Espelho de ver outras

Mulheres do fim do mundo


Gabriela Mitidieri



Somos mulheres atravessadas por diversas circunstâncias afetivas e sociais. Nascemos em uma das muitas periferias do capitalismo, país cuja democracia está sempre à beira do abismo, região de economia sempre instável, laboratório de políticas de austeridade desde 2016. A formação do Brasil, como toda formação capitalista/colonial, é patriarcal e racista – e essas estruturas nos regem ainda hoje. Particularmente, não faz muito tempo que percebi (embora já soubesse em teoria) que minha trajetória individual se cruzava com outras tantas trajetórias e com múltiplas condições coletivas sobre as quais eu não tinha tanto controle quanto imaginava.


Não estou, claro, querendo promover nenhum tipo de determinismo geográfico ou econômico, não estou dizendo que não temos agência, responsabilidade ou capacidade de inventar caminhos diante das circunstâncias que herdamos. Isso seria, no sentido sartreano, má fé. É, justamente, quando mais conhecemos as estruturas político-sociais, raciais, sexuais e de gênero que nos perpassam, que mais passamos a ter responsabilidade sobre nosso agir no mundo. Num planeta de escolhas limitadas (e cada vez mais limitadas para a maioria das pessoas) penso, junto a autores tão diversos como Isabelle Stengers, Édouard Glissant, Silvia Cusicanqui, entre outros, que é preciso refundar a solidariedade, imaginar futuros em conjunto – construir coletivamente novas formas de viver junto.


Refundar a solidariedade ou imaginar novas formas de viver junto não significa, evidentemente, evitar o conflito. Significa, sim, compreender que conflito e diversidade são constitutivos de nossas sociedades. Significa imaginar formas de dialogar em conflito, desestabilizando categorias universalizantes que herdamos de nossa história.


O maior legado do universalismo iluminista é a abertura para o autoquestionamento - logo, questionemos

Foi pensando em diálogo, solidariedade e questionamento que eu e outras pesquisadoras criamos, no dia 17 de abril de 2020, um grupo de WhatsApp chamado “Mulher do fim do mundo”. Foi assim que nascemos enquanto utopia, enquanto caminho a ser percorrido junto e que, de fato, percorreríamos juntas ao longo dos três meses seguintes. Nesse grupo, eu, Maiara Juliana Gonçalves, Sheila Lopes Leal, Flavia Veras, Thaís Tanure e, mais recentemente, Leticia Pereira, idealizamos um periódico que deve ser um espaço de troca, diálogo, compartilhamento de experiências e intervenção pública para mulheres. O título “Mulheres do Fim do Mundo” é uma encruzilhada semântica. Mulheres do fim do mundo são as mulheres de todas as periferias do capitalismo. São, também, as mulheres periféricas dessas mesmas periferias globais. Mulheres do fim do mundo são as mulheres desviantes da norma cis-hétero-normativa, são todas as mulheres que vivenciam os problemas do sul global sob os efeitos do patriarcado, da colonialidade, do racismo e do sexismo. São as mulheres, negras em sua maioria, que exercem a maior parte do trabalho (não remunerado) do cuidado, essencial para o funcionamento do sistema. Mulheres do fim do mundo são, ainda, as mulheres do Antropoceno – ou, nas palavras de Stengers, do Capitaloceno.
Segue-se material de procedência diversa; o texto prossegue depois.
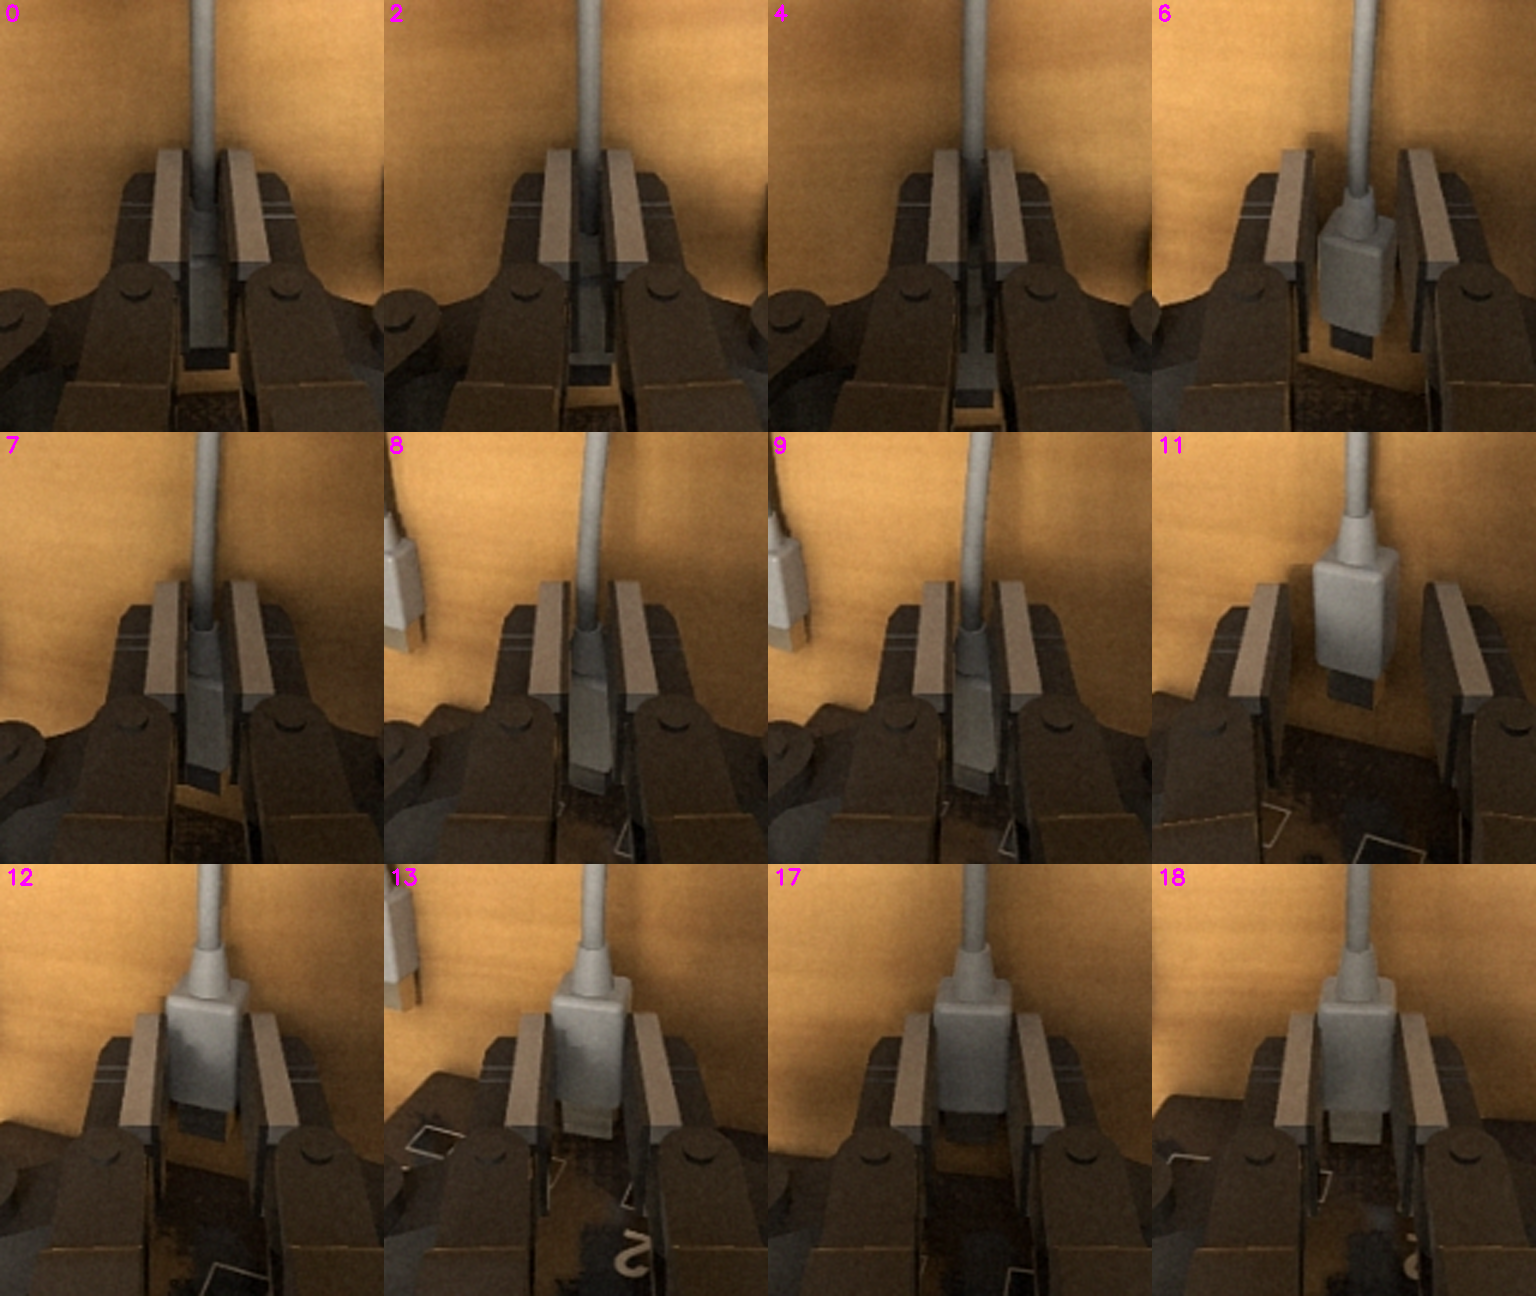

Nosso objetivo não é o de disputar um campo específico do saber (embora isso também seja fundamental), mas criar um canal aberto, fazer ressoar a maior diversidade possível de vozes, em diferentes gêneros textuais – poesias, contos, ensaios, traduções, relatos, entrevistas. A partir dos textos recebidos, procuramos fazer um trabalho editorial de seleção e revisão, seguindo alguns critérios ético-políticos relativos à nossa militância em um feminismo interseccional e decolonial.


Em Calibã e a bruxa, Silvia Federici (2017) nos mostrou que uma das principais características de formação das nações do capitalismo ocidental foi a profusão de leis que, entre os séculos XVI e XVIII, aproximadamente, proibiram as reuniões de mulheres e a coabitação de mulheres – leis que visavam a evitar o compartilhamento de experiências e saberes, inclusive contraceptivos.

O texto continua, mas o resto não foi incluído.